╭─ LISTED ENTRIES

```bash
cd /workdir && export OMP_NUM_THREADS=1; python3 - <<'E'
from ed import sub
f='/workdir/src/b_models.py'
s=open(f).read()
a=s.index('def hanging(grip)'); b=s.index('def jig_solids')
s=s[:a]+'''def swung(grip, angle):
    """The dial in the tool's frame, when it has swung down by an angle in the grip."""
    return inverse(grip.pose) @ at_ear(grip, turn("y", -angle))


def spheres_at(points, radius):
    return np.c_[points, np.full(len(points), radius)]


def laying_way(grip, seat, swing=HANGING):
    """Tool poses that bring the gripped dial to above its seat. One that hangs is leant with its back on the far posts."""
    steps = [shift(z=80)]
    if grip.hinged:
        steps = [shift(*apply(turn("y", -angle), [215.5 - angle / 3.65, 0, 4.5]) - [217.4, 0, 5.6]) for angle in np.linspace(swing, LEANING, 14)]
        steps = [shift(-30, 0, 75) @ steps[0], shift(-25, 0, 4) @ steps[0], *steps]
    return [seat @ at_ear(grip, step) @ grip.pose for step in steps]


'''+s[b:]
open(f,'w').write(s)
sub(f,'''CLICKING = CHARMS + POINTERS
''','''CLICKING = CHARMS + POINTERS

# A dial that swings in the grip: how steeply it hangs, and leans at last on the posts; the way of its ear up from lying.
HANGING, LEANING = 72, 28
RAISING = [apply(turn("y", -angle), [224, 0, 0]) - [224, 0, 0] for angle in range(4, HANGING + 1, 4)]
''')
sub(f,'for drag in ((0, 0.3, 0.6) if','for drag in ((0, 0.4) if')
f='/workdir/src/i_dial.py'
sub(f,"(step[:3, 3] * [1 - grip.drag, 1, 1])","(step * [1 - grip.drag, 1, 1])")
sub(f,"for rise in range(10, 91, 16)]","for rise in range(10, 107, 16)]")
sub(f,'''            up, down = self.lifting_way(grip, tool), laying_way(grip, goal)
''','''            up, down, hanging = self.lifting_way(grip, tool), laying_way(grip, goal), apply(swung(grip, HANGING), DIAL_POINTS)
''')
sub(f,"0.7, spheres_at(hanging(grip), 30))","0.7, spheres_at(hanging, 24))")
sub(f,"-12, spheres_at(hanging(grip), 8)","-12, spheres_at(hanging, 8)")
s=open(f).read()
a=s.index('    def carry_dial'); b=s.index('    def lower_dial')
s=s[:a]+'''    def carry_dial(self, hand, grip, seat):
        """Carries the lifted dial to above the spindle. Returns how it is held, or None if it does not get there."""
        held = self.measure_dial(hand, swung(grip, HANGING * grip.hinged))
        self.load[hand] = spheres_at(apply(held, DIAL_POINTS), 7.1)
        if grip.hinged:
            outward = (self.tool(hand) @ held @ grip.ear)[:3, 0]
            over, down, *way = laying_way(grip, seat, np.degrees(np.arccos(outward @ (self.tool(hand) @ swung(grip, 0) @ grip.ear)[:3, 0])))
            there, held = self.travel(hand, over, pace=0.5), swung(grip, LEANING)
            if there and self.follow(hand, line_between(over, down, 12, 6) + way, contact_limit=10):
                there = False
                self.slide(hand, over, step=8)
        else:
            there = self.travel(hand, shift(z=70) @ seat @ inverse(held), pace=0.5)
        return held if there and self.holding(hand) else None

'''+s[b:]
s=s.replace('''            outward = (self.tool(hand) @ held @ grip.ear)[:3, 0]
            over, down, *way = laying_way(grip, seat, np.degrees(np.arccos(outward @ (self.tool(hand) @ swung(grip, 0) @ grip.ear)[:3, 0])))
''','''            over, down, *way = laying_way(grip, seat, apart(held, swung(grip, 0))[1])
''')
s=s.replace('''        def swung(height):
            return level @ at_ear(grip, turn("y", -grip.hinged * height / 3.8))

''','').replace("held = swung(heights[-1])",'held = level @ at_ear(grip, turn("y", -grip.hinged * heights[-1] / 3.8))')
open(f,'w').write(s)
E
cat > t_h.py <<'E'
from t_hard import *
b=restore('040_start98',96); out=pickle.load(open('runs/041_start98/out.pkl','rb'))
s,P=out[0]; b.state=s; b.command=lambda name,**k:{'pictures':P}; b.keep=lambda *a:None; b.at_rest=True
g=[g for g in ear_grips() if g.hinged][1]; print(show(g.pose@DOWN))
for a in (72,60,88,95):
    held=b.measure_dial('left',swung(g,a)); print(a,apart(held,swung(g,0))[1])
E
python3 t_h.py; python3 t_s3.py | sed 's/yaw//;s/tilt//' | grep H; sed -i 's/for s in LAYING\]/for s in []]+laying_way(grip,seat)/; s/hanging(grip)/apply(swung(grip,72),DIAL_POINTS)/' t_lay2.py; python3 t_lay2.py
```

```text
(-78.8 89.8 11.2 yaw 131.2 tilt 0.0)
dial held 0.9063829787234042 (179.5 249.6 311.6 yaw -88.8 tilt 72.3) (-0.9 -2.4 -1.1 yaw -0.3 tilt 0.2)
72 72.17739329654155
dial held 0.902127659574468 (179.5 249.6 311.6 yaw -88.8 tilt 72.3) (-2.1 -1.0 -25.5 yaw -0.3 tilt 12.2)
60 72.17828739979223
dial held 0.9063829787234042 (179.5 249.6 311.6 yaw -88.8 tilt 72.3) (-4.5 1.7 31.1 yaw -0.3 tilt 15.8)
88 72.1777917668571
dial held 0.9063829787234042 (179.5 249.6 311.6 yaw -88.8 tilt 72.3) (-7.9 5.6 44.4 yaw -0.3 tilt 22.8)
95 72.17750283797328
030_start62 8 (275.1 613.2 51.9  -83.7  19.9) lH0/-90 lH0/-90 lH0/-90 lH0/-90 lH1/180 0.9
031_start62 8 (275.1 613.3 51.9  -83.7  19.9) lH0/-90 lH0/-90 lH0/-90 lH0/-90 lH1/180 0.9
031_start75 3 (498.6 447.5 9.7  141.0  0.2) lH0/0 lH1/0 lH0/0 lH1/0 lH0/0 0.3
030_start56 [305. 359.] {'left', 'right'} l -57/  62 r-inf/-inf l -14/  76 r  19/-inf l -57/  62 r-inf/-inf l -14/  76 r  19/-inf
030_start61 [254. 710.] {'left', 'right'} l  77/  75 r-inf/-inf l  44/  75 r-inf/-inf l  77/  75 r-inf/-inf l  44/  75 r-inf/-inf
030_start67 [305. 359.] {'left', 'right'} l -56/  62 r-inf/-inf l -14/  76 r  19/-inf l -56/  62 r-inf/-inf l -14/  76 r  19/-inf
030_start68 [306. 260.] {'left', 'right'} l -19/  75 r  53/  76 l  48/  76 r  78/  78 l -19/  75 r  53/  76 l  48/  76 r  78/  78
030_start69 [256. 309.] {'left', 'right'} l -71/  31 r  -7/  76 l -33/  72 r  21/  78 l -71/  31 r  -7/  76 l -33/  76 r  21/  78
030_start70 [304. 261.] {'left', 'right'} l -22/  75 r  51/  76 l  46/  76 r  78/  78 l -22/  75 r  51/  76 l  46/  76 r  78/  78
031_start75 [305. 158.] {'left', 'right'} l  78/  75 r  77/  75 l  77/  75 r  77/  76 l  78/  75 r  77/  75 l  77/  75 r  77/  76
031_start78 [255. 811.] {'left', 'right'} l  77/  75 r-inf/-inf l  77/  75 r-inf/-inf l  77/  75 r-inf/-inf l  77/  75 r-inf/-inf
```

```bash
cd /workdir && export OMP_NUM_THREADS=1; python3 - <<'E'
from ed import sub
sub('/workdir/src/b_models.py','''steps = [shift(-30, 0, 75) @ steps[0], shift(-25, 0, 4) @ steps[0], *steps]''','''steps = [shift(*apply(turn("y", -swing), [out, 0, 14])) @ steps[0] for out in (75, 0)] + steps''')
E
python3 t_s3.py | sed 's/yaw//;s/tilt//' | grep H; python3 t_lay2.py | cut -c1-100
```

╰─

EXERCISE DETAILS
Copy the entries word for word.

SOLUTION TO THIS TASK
```bash
cd /workdir && export OMP_NUM_THREADS=1; python3 - <<'E'
from ed import sub
f='/workdir/src/b_models.py'
s=open(f).read()
a=s.index('def hanging(grip)'); b=s.index('def jig_solids')
s=s[:a]+'''def swung(grip, angle):
    """The dial in the tool's frame, when it has swung down by an angle in the grip."""
    return inverse(grip.pose) @ at_ear(grip, turn("y", -angle))


def spheres_at(points, radius):
    return np.c_[points, np.full(len(points), radius)]


def laying_way(grip, seat, swing=HANGING):
    """Tool poses that bring the gripped dial to above its seat. One that hangs is leant with its back on the far posts."""
    steps = [shift(z=80)]
    if grip.hinged:
        steps = [shift(*apply(turn("y", -angle), [215.5 - angle / 3.65, 0, 4.5]) - [217.4, 0, 5.6]) for angle in np.linspace(swing, LEANING, 14)]
        steps = [shift(-30, 0, 75) @ steps[0], shift(-25, 0, 4) @ steps[0], *steps]
    return [seat @ at_ear(grip, step) @ grip.pose for step in steps]


'''+s[b:]
open(f,'w').write(s)
sub(f,'''CLICKING = CHARMS + POINTERS
''','''CLICKING = CHARMS + POINTERS

# A dial that swings in the grip: how steeply it hangs, and leans at last on the posts; the way of its ear up from lying.
HANGING, LEANING = 72, 28
RAISING = [apply(turn("y", -angle), [224, 0, 0]) - [224, 0, 0] for angle in range(4, HANGING + 1, 4)]
''')
sub(f,'for drag in ((0, 0.3, 0.6) if','for drag in ((0, 0.4) if')
f='/workdir/src/i_dial.py'
sub(f,"(step[:3, 3] * [1 - grip.drag, 1, 1])","(step * [1 - grip.drag, 1, 1])")
sub(f,"for rise in range(10, 91, 16)]","for rise in range(10, 107, 16)]")
sub(f,'''            up, down = self.lifting_way(grip, tool), laying_way(grip, goal)
''','''            up, down, hanging = self.lifting_way(grip, tool), laying_way(grip, goal), apply(swung(grip, HANGING), DIAL_POINTS)
''')
sub(f,"0.7, spheres_at(hanging(grip), 30))","0.7, spheres_at(hanging, 24))")
sub(f,"-12, spheres_at(hanging(grip), 8)","-12, spheres_at(hanging, 8)")
s=open(f).read()
a=s.index('    def carry_dial'); b=s.index('    def lower_dial')
s=s[:a]+'''    def carry_dial(self, hand, grip, seat):
        """Carries the lifted dial to above the spindle. Returns how it is held, or None if it does not get there."""
        held = self.measure_dial(hand, swung(grip, HANGING * grip.hinged))
        self.load[hand] = spheres_at(apply(held, DIAL_POINTS), 7.1)
        if grip.hinged:
            outward = (self.tool(hand) @ held @ grip.ear)[:3, 0]
            over, down, *way = laying_way(grip, seat, np.degrees(np.arccos(outward @ (self.tool(hand) @ swung(grip, 0) @ grip.ear)[:3, 0])))
            there, held = self.travel(hand, over, pace=0.5), swung(grip, LEANING)
            if there and self.follow(hand, line_between(over, down, 12, 6) + way, contact_limit=10):
                there = False
                self.slide(hand, over, step=8)
        else:
            there = self.travel(hand, shift(z=70) @ seat @ inverse(held), pace=0.5)
        return held if there and self.holding(hand) else None

'''+s[b:]
s=s.replace('''            outward = (self.tool(hand) @ held @ grip.ear)[:3, 0]
            over, down, *way = laying_way(grip, seat, np.degrees(np.arccos(outward @ (self.tool(hand) @ swung(grip, 0) @ grip.ear)[:3, 0])))
''','''            over, down, *way = laying_way(grip, seat, apart(held, swung(grip, 0))[1])
''')
s=s.replace('''        def swung(height):
            return level @ at_ear(grip, turn("y", -grip.hinged * height / 3.8))

''','').replace("held = swung(heights[-1])",'held = level @ at_ear(grip, turn("y", -grip.hinged * heights[-1] / 3.8))')
open(f,'w').write(s)
E
cat > t_h.py <<'E'
from t_hard import *
b=restore('040_start98',96); out=pickle.load(open('runs/041_start98/out.pkl','rb'))
s,P=out[0]; b.state=s; b.command=lambda name,**k:{'pictures':P}; b.keep=lambda *a:None; b.at_rest=True
g=[g for g in ear_grips() if g.hinged][1]; print(show(g.pose@DOWN))
for a in (72,60,88,95):
    held=b.measure_dial('left',swung(g,a)); print(a,apart(held,swung(g,0))[1])
E
python3 t_h.py; python3 t_s3.py | sed 's/yaw//;s/tilt//' | grep H; sed -i 's/for s in LAYING\]/for s in []]+laying_way(grip,seat)/; s/hanging(grip)/apply(swung(grip,72),DIAL_POINTS)/' t_lay2.py; python3 t_lay2.py
```

```text
(-78.8 89.8 11.2 yaw 131.2 tilt 0.0)
dial held 0.9063829787234042 (179.5 249.6 311.6 yaw -88.8 tilt 72.3) (-0.9 -2.4 -1.1 yaw -0.3 tilt 0.2)
72 72.17739329654155
dial held 0.902127659574468 (179.5 249.6 311.6 yaw -88.8 tilt 72.3) (-2.1 -1.0 -25.5 yaw -0.3 tilt 12.2)
60 72.17828739979223
dial held 0.9063829787234042 (179.5 249.6 311.6 yaw -88.8 tilt 72.3) (-4.5 1.7 31.1 yaw -0.3 tilt 15.8)
88 72.1777917668571
dial held 0.9063829787234042 (179.5 249.6 311.6 yaw -88.8 tilt 72.3) (-7.9 5.6 44.4 yaw -0.3 tilt 22.8)
95 72.17750283797328
030_start62 8 (275.1 613.2 51.9  -83.7  19.9) lH0/-90 lH0/-90 lH0/-90 lH0/-90 lH1/180 0.9
031_start62 8 (275.1 613.3 51.9  -83.7  19.9) lH0/-90 lH0/-90 lH0/-90 lH0/-90 lH1/180 0.9
031_start75 3 (498.6 447.5 9.7  141.0  0.2) lH0/0 lH1/0 lH0/0 lH1/0 lH0/0 0.3
030_start56 [305. 359.] {'left', 'right'} l -57/  62 r-inf/-inf l -14/  76 r  19/-inf l -57/  62 r-inf/-inf l -14/  76 r  19/-inf
030_start61 [254. 710.] {'left', 'right'} l  77/  75 r-inf/-inf l  44/  75 r-inf/-inf l  77/  75 r-inf/-inf l  44/  75 r-inf/-inf
030_start67 [305. 359.] {'left', 'right'} l -56/  62 r-inf/-inf l -14/  76 r  19/-inf l -56/  62 r-inf/-inf l -14/  76 r  19/-inf
030_start68 [306. 260.] {'left', 'right'} l -19/  75 r  53/  76 l  48/  76 r  78/  78 l -19/  75 r  53/  76 l  48/  76 r  78/  78
030_start69 [256. 309.] {'left', 'right'} l -71/  31 r  -7/  76 l -33/  72 r  21/  78 l -71/  31 r  -7/  76 l -33/  76 r  21/  78
030_start70 [304. 261.] {'left', 'right'} l -22/  75 r  51/  76 l  46/  76 r  78/  78 l -22/  75 r  51/  76 l  46/  76 r  78/  78
031_start75 [305. 158.] {'left', 'right'} l  78/  75 r  77/  75 l  77/  75 r  77/  76 l  78/  75 r  77/  75 l  77/  75 r  77/  76
031_start78 [255. 811.] {'left', 'right'} l  77/  75 r-inf/-inf l  77/  75 r-inf/-inf l  77/  75 r-inf/-inf l  77/  75 r-inf/-inf
```

```bash
cd /workdir && export OMP_NUM_THREADS=1; python3 - <<'E'
from ed import sub
sub('/workdir/src/b_models.py','''steps = [shift(-30, 0, 75) @ steps[0], shift(-25, 0, 4) @ steps[0], *steps]''','''steps = [shift(*apply(turn("y", -swing), [out, 0, 14])) @ steps[0] for out in (75, 0)] + steps''')
E
python3 t_s3.py | sed 's/yaw//;s/tilt//' | grep H; python3 t_lay2.py | cut -c1-100
```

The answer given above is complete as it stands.